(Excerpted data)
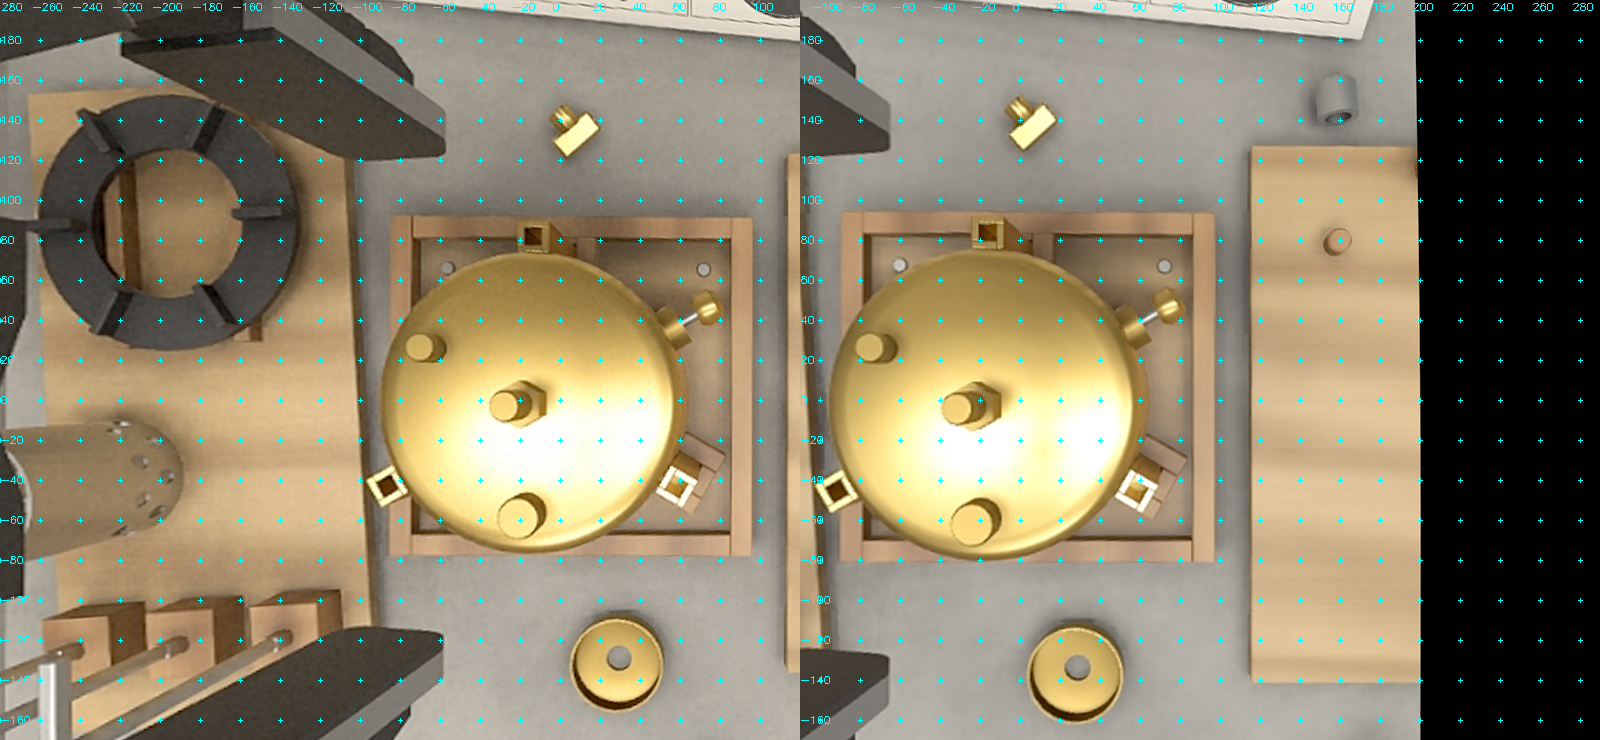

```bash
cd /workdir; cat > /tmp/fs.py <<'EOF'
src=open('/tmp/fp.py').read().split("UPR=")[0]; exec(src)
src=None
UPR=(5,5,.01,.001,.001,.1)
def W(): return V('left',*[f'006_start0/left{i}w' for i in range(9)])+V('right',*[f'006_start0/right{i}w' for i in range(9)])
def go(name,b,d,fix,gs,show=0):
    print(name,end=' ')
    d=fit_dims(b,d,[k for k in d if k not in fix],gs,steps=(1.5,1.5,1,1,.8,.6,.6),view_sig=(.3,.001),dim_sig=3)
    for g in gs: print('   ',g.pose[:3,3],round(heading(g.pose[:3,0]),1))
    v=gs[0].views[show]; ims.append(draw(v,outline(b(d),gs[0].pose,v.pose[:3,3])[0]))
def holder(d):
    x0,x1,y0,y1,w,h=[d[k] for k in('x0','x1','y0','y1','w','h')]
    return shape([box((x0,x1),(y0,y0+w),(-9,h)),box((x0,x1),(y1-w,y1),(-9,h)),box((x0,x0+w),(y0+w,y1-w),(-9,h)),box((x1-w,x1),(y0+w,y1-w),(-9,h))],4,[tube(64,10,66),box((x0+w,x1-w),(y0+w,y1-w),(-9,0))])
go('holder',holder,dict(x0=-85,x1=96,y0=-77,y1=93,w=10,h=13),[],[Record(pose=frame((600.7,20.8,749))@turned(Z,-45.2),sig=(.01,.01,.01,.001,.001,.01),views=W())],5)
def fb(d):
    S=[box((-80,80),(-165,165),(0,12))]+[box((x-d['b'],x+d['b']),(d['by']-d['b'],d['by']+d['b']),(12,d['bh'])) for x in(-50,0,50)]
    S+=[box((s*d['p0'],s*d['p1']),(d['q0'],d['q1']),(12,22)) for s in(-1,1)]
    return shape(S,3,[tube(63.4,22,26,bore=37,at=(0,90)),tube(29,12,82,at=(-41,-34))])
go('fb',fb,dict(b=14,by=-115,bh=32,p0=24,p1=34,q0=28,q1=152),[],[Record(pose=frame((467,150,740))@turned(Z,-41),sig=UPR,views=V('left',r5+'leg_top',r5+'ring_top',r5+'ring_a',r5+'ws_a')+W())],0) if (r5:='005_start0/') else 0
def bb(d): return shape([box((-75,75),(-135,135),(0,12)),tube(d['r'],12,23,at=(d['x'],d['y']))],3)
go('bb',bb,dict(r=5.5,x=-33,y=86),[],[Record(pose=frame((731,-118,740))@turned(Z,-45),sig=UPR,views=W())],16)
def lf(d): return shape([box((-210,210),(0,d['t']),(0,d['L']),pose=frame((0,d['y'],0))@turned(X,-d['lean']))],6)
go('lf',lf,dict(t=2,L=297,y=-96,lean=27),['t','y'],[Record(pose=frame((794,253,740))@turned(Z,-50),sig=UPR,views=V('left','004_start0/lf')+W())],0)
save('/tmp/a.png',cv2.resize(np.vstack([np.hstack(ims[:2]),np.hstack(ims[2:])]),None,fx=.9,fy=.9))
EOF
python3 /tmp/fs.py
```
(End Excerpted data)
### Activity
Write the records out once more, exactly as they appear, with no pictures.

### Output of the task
```bash
cd /workdir; cat > /tmp/fs.py <<'EOF'
src=open('/tmp/fp.py').read().split("UPR=")[0]; exec(src)
src=None
UPR=(5,5,.01,.001,.001,.1)
def W(): return V('left',*[f'006_start0/left{i}w' for i in range(9)])+V('right',*[f'006_start0/right{i}w' for i in range(9)])
def go(name,b,d,fix,gs,show=0):
    print(name,end=' ')
    d=fit_dims(b,d,[k for k in d if k not in fix],gs,steps=(1.5,1.5,1,1,.8,.6,.6),view_sig=(.3,.001),dim_sig=3)
    for g in gs: print('   ',g.pose[:3,3],round(heading(g.pose[:3,0]),1))
    v=gs[0].views[show]; ims.append(draw(v,outline(b(d),gs[0].pose,v.pose[:3,3])[0]))
def holder(d):
    x0,x1,y0,y1,w,h=[d[k] for k in('x0','x1','y0','y1','w','h')]
    return shape([box((x0,x1),(y0,y0+w),(-9,h)),box((x0,x1),(y1-w,y1),(-9,h)),box((x0,x0+w),(y0+w,y1-w),(-9,h)),box((x1-w,x1),(y0+w,y1-w),(-9,h))],4,[tube(64,10,66),box((x0+w,x1-w),(y0+w,y1-w),(-9,0))])
go('holder',holder,dict(x0=-85,x1=96,y0=-77,y1=93,w=10,h=13),[],[Record(pose=frame((600.7,20.8,749))@turned(Z,-45.2),sig=(.01,.01,.01,.001,.001,.01),views=W())],5)
def fb(d):
    S=[box((-80,80),(-165,165),(0,12))]+[box((x-d['b'],x+d['b']),(d['by']-d['b'],d['by']+d['b']),(12,d['bh'])) for x in(-50,0,50)]
    S+=[box((s*d['p0'],s*d['p1']),(d['q0'],d['q1']),(12,22)) for s in(-1,1)]
    return shape(S,3,[tube(63.4,22,26,bore=37,at=(0,90)),tube(29,12,82,at=(-41,-34))])
go('fb',fb,dict(b=14,by=-115,bh=32,p0=24,p1=34,q0=28,q1=152),[],[Record(pose=frame((467,150,740))@turned(Z,-41),sig=UPR,views=V('left',r5+'leg_top',r5+'ring_top',r5+'ring_a',r5+'ws_a')+W())],0) if (r5:='005_start0/') else 0
def bb(d): return shape([box((-75,75),(-135,135),(0,12)),tube(d['r'],12,23,at=(d['x'],d['y']))],3)
go('bb',bb,dict(r=5.5,x=-33,y=86),[],[Record(pose=frame((731,-118,740))@turned(Z,-45),sig=UPR,views=W())],16)
def lf(d): return shape([box((-210,210),(0,d['t']),(0,d['L']),pose=frame((0,d['y'],0))@turned(X,-d['lean']))],6)
go('lf',lf,dict(t=2,L=297,y=-96,lean=27),['t','y'],[Record(pose=frame((794,253,740))@turned(Z,-50),sig=UPR,views=V('left','004_start0/lf')+W())],0)
save('/tmp/a.png',cv2.resize(np.vstack([np.hstack(ims[:2]),np.hstack(ims[2:])]),None,fx=.9,fy=.9))
EOF
python3 /tmp/fs.py
```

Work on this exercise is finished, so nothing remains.